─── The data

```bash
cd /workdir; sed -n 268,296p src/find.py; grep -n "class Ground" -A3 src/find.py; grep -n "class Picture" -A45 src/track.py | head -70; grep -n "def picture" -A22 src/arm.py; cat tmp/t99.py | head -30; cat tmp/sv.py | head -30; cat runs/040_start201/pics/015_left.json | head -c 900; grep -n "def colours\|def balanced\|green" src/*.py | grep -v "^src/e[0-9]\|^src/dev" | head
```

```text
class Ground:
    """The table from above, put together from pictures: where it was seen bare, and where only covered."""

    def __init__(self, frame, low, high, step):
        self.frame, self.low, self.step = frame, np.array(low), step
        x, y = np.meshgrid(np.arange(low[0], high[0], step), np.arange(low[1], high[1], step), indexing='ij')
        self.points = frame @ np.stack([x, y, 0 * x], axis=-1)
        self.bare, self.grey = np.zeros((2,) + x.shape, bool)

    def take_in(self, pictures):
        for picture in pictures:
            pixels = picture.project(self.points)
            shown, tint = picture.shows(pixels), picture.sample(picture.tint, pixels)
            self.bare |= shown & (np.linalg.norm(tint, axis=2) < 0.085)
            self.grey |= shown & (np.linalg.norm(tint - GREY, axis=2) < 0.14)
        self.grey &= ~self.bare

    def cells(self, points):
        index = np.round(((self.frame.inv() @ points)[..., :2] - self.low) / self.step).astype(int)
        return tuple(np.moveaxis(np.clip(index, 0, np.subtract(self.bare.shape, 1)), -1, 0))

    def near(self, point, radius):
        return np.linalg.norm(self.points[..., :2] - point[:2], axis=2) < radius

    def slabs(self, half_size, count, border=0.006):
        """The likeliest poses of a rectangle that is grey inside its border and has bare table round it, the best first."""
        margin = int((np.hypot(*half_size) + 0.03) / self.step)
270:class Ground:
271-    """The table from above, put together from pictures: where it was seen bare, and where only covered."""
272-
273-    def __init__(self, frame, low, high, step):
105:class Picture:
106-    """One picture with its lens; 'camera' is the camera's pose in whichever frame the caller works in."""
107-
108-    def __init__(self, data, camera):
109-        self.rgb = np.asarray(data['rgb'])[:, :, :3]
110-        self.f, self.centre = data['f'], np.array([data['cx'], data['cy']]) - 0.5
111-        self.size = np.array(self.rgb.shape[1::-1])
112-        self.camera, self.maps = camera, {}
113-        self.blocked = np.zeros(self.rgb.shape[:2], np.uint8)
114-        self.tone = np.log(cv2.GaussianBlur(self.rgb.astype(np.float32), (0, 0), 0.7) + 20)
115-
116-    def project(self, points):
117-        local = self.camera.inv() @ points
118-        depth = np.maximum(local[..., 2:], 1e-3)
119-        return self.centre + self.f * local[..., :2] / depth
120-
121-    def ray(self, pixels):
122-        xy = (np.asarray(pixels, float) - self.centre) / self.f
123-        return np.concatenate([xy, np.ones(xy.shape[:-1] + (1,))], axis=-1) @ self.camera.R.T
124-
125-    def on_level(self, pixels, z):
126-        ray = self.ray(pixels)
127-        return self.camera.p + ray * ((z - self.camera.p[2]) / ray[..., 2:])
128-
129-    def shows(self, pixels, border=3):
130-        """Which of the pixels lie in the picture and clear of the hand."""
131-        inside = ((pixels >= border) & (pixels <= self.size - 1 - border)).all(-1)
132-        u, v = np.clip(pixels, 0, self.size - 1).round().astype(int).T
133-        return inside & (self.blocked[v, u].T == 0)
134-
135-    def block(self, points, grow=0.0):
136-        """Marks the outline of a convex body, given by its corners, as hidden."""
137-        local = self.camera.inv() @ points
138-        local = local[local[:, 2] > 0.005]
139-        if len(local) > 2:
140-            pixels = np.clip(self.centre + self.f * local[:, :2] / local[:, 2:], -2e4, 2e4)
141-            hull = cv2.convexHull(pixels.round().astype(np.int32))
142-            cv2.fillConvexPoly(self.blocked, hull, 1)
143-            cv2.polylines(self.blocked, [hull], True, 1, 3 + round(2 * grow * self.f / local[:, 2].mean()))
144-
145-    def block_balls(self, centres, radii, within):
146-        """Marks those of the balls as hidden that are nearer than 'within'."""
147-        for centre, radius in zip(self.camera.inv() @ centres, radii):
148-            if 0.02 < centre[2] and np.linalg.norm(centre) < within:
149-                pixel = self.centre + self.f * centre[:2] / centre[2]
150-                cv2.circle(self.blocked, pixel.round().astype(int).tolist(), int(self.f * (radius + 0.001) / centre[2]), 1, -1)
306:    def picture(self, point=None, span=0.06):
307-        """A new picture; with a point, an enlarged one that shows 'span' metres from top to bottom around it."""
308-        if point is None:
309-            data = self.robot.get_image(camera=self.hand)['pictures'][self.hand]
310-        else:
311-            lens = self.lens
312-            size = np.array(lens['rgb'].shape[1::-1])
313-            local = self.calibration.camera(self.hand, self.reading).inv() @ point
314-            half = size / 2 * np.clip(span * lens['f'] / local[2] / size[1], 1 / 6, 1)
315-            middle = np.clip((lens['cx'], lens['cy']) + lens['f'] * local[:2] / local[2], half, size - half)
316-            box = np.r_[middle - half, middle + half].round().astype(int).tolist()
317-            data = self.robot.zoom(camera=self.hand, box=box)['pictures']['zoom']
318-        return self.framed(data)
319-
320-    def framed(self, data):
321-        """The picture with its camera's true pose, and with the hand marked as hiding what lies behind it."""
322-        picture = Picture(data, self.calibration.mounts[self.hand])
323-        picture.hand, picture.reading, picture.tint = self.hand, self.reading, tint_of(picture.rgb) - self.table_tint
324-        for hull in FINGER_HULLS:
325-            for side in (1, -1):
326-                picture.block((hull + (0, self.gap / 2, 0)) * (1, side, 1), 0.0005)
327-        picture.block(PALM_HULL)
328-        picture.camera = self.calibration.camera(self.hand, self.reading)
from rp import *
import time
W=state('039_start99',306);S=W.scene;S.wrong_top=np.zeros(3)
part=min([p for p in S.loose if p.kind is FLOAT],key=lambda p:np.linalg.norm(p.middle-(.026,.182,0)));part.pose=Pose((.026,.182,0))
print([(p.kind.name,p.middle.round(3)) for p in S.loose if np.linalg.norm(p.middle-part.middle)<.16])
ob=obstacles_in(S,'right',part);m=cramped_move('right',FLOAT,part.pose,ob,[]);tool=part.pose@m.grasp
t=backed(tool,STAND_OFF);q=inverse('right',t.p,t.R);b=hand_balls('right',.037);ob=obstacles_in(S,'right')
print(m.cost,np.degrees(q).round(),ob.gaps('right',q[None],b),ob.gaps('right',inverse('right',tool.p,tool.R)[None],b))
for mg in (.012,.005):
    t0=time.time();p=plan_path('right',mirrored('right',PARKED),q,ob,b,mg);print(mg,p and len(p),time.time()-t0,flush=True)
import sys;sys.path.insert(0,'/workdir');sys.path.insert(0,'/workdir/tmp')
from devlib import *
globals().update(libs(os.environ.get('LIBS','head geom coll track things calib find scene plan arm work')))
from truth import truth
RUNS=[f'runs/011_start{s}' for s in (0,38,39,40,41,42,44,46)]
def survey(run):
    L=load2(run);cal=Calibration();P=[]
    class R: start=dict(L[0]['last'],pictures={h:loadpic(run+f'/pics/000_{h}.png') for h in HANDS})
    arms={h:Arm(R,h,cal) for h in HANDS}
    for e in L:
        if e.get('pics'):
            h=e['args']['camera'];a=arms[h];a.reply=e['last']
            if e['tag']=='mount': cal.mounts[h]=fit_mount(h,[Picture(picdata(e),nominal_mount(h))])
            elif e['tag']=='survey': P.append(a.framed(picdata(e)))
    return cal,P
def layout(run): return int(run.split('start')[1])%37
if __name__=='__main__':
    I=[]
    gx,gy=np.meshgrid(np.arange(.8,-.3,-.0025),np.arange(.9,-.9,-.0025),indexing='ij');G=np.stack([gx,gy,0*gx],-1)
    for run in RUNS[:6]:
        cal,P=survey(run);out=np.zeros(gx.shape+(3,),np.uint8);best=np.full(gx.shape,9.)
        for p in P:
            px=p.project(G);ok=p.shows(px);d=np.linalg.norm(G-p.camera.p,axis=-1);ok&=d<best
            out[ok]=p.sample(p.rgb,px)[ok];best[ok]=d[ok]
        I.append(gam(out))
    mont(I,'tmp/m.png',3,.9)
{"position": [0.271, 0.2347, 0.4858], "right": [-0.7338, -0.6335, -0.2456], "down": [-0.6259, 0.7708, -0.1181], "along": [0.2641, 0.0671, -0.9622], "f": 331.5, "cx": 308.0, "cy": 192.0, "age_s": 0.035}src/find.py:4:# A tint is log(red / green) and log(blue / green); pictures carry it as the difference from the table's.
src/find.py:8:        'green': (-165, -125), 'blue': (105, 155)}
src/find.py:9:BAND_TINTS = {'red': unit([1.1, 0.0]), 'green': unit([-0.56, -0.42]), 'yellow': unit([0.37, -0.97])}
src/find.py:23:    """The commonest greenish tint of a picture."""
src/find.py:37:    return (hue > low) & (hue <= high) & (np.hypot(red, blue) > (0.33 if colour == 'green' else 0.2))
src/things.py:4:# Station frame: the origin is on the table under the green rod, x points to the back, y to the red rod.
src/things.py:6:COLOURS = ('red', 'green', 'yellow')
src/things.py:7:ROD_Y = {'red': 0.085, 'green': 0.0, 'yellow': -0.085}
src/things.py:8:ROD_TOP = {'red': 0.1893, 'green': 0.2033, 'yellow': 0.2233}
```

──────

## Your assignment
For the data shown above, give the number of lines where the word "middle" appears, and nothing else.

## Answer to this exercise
4